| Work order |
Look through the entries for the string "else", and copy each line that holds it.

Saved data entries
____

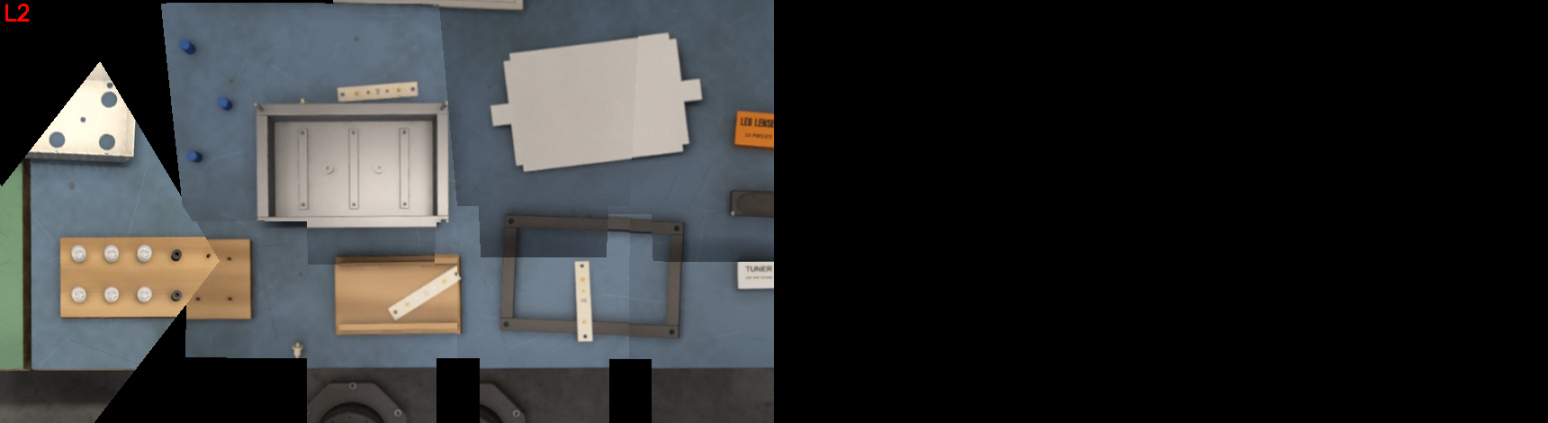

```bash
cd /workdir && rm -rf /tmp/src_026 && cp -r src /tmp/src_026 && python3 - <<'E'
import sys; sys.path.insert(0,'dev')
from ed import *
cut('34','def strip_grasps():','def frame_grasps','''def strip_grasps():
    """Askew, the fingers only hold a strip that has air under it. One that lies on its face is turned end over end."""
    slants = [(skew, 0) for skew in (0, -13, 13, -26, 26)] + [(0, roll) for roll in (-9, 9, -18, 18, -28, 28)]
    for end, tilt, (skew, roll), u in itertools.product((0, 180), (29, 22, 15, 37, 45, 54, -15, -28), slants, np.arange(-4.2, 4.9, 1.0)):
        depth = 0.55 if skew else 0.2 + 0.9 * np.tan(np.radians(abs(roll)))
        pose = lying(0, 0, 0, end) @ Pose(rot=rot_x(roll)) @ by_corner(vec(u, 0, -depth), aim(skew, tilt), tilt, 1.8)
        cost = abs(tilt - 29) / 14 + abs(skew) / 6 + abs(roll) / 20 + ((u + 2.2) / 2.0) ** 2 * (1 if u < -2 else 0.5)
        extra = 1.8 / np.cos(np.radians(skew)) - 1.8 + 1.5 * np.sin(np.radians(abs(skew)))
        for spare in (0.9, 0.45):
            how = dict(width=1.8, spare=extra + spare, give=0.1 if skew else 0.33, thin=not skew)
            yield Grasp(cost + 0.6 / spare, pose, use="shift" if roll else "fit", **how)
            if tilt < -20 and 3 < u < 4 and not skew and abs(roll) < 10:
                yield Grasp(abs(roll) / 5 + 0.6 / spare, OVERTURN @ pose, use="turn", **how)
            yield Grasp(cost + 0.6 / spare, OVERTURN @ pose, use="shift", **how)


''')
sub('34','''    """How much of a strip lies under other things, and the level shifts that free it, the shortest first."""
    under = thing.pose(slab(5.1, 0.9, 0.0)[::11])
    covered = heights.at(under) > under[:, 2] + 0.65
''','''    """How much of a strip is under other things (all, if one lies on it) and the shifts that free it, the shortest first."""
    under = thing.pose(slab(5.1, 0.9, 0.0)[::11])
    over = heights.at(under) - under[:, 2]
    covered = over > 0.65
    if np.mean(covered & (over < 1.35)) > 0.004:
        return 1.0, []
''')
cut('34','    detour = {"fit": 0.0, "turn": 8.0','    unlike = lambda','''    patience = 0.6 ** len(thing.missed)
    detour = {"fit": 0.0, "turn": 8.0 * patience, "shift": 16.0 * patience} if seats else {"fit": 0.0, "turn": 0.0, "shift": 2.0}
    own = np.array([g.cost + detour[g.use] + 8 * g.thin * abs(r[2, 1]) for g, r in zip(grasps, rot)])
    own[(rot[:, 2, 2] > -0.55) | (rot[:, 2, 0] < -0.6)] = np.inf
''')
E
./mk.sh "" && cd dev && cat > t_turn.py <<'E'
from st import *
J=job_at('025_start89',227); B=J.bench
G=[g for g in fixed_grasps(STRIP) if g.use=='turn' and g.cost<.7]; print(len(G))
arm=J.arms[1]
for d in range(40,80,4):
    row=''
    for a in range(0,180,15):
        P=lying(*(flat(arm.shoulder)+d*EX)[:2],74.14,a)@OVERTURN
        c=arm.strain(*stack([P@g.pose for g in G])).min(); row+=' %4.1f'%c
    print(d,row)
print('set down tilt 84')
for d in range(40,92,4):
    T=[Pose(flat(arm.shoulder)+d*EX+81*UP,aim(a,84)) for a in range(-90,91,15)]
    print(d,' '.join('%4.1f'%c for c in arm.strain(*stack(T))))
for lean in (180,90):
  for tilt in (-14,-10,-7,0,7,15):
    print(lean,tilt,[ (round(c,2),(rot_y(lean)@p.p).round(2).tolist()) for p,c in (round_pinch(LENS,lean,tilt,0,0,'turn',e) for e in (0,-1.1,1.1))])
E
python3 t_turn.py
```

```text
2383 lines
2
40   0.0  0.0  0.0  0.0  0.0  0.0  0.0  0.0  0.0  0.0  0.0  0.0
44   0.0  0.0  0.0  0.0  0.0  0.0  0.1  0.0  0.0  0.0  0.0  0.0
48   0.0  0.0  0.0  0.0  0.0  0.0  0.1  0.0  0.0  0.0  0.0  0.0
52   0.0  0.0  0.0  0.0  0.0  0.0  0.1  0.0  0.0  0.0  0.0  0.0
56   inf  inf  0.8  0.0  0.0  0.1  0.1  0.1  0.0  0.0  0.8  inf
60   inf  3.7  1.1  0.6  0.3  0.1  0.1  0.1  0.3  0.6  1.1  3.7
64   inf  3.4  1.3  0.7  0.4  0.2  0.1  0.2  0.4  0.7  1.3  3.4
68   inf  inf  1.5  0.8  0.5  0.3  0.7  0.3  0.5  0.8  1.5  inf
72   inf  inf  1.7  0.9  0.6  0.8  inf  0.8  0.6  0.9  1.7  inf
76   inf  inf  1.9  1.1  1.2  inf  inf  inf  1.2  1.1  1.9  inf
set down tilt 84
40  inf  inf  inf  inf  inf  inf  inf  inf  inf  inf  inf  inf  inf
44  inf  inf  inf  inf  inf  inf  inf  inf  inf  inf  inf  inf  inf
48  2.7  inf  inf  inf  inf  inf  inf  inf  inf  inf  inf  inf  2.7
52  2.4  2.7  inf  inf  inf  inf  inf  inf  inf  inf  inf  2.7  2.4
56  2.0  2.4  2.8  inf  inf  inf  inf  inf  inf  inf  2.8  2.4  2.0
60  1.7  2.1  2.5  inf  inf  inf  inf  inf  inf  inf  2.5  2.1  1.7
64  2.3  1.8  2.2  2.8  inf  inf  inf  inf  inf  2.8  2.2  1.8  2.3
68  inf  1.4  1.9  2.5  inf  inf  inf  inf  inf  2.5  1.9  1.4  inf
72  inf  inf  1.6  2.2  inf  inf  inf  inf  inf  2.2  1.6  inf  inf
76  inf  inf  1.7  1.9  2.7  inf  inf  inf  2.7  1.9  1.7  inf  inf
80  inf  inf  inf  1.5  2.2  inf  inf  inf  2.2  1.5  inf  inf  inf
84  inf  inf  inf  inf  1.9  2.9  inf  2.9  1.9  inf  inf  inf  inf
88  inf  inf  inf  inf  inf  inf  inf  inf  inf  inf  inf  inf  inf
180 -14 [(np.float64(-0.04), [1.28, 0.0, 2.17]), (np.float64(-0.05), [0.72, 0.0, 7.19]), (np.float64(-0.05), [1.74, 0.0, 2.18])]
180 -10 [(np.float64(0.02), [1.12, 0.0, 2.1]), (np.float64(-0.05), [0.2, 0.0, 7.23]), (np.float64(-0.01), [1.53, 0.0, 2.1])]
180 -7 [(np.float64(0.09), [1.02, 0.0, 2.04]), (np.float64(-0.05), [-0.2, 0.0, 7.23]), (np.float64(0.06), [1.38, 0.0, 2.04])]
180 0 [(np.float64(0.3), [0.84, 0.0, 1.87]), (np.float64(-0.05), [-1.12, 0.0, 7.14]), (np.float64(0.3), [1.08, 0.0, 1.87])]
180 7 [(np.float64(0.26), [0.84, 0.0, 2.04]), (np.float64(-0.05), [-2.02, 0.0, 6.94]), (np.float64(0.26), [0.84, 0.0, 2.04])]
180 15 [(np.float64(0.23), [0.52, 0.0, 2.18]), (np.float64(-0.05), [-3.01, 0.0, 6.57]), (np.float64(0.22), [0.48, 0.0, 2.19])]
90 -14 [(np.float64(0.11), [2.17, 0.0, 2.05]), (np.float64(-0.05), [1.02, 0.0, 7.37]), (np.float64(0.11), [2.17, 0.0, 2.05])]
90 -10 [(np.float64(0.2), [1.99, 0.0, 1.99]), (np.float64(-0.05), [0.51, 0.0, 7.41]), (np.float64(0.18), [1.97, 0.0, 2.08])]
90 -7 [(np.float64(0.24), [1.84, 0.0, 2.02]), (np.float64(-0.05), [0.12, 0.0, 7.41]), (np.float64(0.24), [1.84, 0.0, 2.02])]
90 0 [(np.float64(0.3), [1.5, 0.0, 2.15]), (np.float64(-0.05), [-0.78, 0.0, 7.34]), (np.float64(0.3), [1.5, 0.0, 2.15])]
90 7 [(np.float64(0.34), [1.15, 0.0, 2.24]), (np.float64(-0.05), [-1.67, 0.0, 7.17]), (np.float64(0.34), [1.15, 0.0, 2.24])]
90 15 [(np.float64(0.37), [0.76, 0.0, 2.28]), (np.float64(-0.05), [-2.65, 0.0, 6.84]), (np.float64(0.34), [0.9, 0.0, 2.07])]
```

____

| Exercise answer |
        depth = 0.55 if skew else 0.2 + 0.9 * np.tan(np.radians(abs(roll)))
        cost = abs(tilt - 29) / 14 + abs(skew) / 6 + abs(roll) / 20 + ((u + 2.2) / 2.0) ** 2 * (1 if u < -2 else 0.5)
            how = dict(width=1.8, spare=extra + spare, give=0.1 if skew else 0.33, thin=not skew)
            yield Grasp(cost + 0.6 / spare, pose, use="shift" if roll else "fit", **how)
    detour = {"fit": 0.0, "turn": 8.0 * patience, "shift": 16.0 * patience} if seats else {"fit": 0.0, "turn": 0.0, "shift": 2.0}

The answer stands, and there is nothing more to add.